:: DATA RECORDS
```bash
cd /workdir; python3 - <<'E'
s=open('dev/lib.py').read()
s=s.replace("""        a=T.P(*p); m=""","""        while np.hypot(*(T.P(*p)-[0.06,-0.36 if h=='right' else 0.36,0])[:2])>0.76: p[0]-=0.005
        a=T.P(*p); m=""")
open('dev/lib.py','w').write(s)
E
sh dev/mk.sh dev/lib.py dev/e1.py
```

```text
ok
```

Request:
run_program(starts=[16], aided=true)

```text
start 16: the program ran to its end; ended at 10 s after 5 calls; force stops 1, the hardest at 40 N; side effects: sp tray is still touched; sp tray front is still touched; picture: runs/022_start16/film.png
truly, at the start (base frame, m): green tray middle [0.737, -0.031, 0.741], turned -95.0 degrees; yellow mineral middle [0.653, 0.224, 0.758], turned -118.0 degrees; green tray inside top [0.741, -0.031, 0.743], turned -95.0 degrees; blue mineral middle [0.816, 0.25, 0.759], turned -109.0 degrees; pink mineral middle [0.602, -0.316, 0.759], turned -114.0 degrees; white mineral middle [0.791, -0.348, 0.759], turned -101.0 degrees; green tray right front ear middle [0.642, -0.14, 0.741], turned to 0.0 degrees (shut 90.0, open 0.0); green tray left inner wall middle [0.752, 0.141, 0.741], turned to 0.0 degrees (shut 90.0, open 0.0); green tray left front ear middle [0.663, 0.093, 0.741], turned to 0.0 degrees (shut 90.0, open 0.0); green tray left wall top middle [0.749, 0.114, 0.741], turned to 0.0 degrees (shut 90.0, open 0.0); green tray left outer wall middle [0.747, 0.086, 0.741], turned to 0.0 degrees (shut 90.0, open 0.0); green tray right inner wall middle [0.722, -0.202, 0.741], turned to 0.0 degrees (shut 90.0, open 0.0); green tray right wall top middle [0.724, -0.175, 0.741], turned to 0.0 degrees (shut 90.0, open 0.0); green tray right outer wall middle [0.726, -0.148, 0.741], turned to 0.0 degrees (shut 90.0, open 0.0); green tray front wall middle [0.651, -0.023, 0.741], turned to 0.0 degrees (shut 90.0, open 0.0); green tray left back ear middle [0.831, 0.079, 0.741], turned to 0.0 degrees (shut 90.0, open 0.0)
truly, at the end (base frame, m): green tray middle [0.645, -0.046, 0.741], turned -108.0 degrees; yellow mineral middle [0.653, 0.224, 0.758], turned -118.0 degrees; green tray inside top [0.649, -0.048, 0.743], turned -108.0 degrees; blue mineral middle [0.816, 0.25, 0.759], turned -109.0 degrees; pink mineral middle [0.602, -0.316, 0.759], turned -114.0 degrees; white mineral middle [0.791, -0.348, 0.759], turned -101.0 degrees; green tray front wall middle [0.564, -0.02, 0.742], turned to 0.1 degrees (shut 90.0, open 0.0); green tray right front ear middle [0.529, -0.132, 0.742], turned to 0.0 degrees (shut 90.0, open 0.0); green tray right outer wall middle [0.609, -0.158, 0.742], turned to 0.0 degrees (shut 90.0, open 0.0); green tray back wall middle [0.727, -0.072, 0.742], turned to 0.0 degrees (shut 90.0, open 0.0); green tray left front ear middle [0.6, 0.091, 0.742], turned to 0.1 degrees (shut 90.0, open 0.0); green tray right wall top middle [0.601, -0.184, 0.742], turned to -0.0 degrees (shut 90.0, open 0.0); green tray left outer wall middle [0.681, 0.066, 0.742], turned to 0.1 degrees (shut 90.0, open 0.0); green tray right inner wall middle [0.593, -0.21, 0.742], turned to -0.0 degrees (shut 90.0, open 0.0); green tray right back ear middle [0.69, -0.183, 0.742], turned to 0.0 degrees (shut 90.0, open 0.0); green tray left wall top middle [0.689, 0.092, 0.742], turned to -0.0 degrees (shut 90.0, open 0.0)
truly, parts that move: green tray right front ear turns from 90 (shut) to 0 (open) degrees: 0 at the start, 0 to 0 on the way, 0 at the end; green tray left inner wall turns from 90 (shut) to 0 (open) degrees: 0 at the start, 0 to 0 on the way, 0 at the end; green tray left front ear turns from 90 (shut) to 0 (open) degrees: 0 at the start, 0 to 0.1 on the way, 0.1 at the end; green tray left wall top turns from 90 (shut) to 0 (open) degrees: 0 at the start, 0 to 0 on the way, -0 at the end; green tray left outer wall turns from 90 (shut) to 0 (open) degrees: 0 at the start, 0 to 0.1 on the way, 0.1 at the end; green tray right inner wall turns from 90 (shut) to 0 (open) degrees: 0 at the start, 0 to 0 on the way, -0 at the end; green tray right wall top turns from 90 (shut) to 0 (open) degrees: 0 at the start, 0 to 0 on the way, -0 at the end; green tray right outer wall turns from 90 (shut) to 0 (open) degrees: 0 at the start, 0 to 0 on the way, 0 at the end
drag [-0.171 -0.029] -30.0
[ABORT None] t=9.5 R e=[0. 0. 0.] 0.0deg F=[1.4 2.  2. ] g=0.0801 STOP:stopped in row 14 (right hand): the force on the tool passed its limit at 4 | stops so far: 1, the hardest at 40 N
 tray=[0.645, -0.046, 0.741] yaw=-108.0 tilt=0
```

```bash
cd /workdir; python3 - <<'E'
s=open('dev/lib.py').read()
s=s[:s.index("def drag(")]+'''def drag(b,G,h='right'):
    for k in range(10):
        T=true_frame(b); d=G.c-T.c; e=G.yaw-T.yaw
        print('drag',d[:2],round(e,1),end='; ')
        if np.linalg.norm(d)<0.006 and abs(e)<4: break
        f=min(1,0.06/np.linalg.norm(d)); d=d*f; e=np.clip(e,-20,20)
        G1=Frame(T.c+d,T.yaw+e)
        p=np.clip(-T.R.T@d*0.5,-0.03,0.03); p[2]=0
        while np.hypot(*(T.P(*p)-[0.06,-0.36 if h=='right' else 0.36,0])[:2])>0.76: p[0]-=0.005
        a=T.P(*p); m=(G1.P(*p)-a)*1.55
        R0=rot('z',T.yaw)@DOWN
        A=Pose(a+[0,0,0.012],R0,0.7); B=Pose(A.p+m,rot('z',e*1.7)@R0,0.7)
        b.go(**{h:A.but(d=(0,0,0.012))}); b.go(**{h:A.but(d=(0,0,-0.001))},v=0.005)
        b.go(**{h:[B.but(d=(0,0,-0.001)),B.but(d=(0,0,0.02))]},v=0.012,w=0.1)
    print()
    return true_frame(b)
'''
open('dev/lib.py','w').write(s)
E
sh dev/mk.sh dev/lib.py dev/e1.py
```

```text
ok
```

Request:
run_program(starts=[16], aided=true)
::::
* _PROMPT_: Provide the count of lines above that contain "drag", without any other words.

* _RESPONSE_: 3